That said, I do think that it’s important for couples to be open and honest about their sexual needs, wants and satisfaction. I personally don’t find this post off-putting, but some people might–I think it’s good you put a warning at the very top–VERY GOOD!
I admire the fact that you watch instructional DVD’s, I think that’s a great idea–we all could use a little brush up on ours skills–sexual or otherwise. I agree with you about the bodily fluid thing, it’s funny that the older we get, the more we’re taught that certain things are “gross,” or “not lady-like.” Personally, I think whatever floats someone’s boat is what is good for them. And you’re right in that not every technique works for everyone–every one is different; that’s for sure. What works for one will not work for another.
As for your whole “Project Happily Ever After,” theme; I absolutely believe that good blow jobs, good cunninglings–how about a post on that? Even though you’re a woman and probably can’t instruct on how to do that, you know, a lot of men are clueless about that, and most women I know have more orgasms from that than intercourse. I don’t know how you’d write that post, but I think it’s equally important. Anyway, great sex of any kind plays a major role in whether or not a couple has their own Happily Ever After.

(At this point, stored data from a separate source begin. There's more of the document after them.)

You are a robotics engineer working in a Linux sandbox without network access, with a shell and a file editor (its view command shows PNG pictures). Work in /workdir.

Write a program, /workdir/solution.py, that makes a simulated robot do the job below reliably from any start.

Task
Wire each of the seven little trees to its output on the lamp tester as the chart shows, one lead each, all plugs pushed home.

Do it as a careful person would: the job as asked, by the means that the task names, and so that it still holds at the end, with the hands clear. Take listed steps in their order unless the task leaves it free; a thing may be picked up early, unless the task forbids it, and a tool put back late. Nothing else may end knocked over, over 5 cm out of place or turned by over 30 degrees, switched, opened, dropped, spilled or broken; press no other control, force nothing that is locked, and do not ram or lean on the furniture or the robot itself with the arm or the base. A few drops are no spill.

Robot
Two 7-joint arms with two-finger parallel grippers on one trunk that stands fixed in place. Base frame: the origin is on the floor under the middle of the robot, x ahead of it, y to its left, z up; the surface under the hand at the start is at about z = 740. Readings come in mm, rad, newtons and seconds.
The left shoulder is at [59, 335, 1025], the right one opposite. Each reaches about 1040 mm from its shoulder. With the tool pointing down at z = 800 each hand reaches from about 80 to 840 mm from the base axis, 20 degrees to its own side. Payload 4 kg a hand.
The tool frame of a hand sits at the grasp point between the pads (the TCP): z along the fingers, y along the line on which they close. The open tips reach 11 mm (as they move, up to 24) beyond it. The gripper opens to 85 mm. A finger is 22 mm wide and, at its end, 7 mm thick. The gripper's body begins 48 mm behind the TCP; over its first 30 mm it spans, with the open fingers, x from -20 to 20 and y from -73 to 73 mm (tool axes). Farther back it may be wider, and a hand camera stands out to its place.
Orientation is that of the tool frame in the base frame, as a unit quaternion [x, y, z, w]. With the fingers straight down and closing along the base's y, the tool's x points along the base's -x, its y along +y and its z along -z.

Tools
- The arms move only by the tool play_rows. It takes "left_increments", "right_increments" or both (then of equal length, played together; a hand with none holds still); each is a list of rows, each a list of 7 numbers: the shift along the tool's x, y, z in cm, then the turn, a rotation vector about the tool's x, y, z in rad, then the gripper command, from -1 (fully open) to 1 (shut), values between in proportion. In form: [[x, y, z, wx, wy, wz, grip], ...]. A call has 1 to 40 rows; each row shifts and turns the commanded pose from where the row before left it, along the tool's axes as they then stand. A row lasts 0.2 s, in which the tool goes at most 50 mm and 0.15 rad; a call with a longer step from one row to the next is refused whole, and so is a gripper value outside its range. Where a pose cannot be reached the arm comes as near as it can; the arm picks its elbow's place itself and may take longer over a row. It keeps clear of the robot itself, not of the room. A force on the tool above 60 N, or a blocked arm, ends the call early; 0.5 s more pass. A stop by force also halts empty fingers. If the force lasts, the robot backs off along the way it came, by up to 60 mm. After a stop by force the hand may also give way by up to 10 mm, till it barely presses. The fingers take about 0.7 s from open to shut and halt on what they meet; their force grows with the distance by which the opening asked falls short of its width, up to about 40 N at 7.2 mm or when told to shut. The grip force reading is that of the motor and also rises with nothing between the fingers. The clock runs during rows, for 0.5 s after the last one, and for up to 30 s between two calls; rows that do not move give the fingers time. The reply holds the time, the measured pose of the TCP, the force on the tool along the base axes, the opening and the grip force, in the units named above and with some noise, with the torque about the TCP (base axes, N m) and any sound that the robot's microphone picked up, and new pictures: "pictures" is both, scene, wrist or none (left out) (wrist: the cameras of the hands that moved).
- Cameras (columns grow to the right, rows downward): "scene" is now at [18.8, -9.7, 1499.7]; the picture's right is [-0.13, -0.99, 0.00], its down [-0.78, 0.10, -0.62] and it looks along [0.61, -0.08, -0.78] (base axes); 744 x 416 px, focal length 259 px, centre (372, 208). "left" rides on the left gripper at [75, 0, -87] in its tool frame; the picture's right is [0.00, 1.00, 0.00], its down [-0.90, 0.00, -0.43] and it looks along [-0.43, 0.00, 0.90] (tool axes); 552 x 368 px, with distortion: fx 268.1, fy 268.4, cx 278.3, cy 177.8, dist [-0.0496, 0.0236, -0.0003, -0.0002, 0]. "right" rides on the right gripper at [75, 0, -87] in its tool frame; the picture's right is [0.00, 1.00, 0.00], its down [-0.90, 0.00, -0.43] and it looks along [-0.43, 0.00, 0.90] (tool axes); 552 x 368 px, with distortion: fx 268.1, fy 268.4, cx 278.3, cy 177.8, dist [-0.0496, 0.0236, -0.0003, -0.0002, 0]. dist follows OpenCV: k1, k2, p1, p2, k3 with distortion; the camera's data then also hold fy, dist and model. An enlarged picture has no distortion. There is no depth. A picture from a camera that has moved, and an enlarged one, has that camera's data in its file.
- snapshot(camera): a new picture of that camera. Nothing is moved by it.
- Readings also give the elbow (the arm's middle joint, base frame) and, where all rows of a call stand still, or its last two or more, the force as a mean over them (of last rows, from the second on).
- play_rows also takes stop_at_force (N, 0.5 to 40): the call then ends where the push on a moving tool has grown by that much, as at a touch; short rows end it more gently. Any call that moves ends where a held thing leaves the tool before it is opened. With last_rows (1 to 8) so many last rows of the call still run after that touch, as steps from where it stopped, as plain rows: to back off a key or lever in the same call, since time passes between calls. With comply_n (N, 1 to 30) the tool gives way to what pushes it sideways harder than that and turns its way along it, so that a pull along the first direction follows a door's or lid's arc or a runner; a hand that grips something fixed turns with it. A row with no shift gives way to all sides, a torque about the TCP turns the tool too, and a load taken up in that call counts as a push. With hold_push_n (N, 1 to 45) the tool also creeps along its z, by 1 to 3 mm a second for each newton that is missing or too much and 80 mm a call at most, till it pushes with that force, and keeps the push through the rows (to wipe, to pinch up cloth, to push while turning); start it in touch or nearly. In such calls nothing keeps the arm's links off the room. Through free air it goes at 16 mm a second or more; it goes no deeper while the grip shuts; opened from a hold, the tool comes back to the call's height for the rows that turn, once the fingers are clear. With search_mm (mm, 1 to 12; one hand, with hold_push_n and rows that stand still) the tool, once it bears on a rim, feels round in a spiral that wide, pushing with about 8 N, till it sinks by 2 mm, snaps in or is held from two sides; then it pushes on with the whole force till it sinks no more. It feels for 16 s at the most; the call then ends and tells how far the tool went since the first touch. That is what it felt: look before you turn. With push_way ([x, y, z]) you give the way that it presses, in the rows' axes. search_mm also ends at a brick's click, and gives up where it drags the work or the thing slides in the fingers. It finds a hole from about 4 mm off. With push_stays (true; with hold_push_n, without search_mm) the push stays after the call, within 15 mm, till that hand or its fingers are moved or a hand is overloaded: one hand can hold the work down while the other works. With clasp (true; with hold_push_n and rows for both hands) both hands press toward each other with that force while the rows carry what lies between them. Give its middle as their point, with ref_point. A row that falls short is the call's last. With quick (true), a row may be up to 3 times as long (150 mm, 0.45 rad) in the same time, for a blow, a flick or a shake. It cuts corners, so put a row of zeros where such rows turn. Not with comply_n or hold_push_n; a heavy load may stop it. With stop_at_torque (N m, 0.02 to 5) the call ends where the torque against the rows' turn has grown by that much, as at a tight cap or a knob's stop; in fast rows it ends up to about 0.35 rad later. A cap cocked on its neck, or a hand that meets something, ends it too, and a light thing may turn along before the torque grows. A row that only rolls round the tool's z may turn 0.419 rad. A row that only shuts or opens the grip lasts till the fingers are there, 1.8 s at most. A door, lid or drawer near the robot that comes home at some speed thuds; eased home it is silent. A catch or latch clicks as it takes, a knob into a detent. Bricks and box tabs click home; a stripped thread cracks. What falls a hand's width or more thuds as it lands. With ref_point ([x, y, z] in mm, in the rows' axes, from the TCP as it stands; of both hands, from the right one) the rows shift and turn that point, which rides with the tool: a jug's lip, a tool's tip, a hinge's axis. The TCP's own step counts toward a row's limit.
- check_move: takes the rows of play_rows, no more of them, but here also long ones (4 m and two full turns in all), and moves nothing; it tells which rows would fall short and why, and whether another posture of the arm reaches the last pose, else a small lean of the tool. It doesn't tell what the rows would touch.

I think the breakdown of the sex life between a couple leads to the breakdown of so much else; as well as the other way around. I once heard somewhere that what is, or what isn’t, happening in the bedroom between a couple is directly related to what is, or isn’t, happening in the entire relationship. The sex life is reflective of the relationship itself, I hope that makes sense. I kind of believe that to be true. I’m not saying that if a couple isn’t having sex that they don’t love or respect one another–I’m just saying that in some cases, the lack of sexual activity is because of other underlying relationship issues (once you get past the exhaustion, medication side effects and physical stuff, of course). There are a ton of things that can get in the way of the desire to have sex, and especially get in the way of giving one another oral sex; it’s a trust issue and even a “manners” issue for some (more so women than men, but I digress.)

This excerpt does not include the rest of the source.